- Location of Rock Creek Township in Carroll County
- Coordinates: 40°39′51″N 86°35′09″W﻿ / ﻿40.66417°N 86.58583°W
- Country: United States
- State: Indiana
- County: Carroll

Government
- • Type: Indiana township

Area
- • Total: 13.79 sq mi (35.7 km^{2})
- • Land: 13.5 sq mi (35 km^{2})
- • Water: 0.29 sq mi (0.75 km^{2})
- Elevation: 646 ft (197 m)

Population (2020)
- • Total: 447
- • Density: 33.1/sq mi (12.8/km^{2})
- FIPS code: 18-65268
- GNIS feature ID: 453809

= Rock Creek Township, Carroll County, Indiana =

Township in Indiana, United States

Rock Creek Township is one of fourteen townships in Carroll County, Indiana. As of the 2020 census, its population was 447 (down from 475 at 2010) and it contained 186 housing units.

==History==
Rock Creek Township was organized in 1828.

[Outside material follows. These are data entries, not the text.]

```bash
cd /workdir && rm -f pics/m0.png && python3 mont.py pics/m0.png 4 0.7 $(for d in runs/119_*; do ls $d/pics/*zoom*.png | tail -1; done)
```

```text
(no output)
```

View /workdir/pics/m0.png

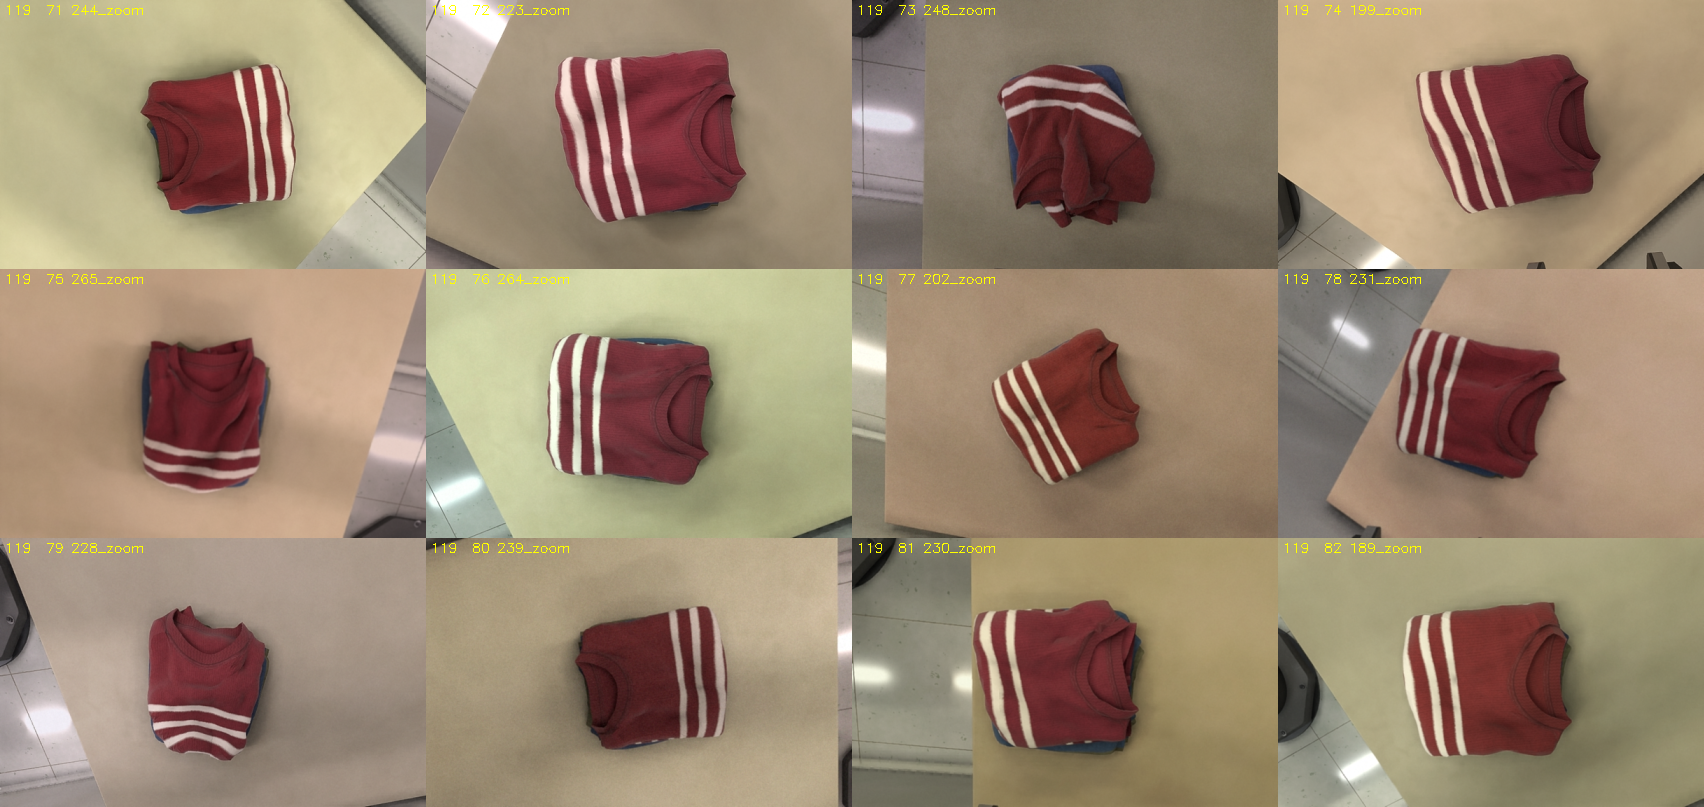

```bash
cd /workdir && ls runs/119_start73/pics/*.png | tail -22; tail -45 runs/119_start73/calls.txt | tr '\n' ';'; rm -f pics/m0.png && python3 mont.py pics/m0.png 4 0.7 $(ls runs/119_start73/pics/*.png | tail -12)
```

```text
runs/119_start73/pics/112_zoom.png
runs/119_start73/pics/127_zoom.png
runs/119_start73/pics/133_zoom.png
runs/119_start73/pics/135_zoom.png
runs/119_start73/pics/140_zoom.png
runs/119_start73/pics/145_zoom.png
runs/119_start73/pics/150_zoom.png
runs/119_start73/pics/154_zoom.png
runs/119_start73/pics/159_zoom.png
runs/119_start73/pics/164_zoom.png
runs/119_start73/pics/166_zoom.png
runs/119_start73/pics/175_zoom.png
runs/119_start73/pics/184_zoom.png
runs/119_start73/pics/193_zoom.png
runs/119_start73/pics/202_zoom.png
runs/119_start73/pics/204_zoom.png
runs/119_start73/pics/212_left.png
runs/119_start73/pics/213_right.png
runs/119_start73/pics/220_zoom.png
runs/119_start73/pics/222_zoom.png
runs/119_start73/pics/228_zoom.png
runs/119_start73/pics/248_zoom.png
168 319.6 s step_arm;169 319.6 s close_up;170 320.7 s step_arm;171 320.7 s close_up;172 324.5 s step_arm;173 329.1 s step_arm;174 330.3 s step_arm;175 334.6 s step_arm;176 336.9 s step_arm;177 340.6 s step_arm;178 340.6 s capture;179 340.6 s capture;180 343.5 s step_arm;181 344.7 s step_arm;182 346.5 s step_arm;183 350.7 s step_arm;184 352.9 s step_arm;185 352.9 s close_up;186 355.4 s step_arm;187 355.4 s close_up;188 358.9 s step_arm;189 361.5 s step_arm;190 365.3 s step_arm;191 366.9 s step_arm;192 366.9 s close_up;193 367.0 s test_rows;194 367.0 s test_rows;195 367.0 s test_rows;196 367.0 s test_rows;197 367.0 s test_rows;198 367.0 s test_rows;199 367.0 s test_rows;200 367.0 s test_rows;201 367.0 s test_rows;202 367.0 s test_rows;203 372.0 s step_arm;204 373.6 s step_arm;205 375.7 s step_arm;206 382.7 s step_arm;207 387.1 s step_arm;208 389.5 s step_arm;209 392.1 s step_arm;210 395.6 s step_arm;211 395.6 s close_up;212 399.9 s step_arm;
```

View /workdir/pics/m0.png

District School No. 3 at Rockfield was listed on the National Register of Historic Places in 1988.

==Geography==
According to the 2010 census, the township has a total area of 13.79 sqmi, of which 13.5 sqmi (or 97.90%) is land and 0.29 sqmi (or 2.10%) is water.

===Unincorporated towns===
- Rockfield

===Adjacent townships===
- Liberty (east)
- Jackson (southeast)
- Deer Creek (southwest)
- Tippecanoe (west)
- Adams (northwest)

===Major highways===
- Indiana State Road 25

===Cemeteries===
The township contains four cemeteries: Brown, Independent Order of Odd Fellows, Mullendore and Parks.

==Education==
Rock Creek Township residents may obtain a library card at the Delphi Public Library in Delphi.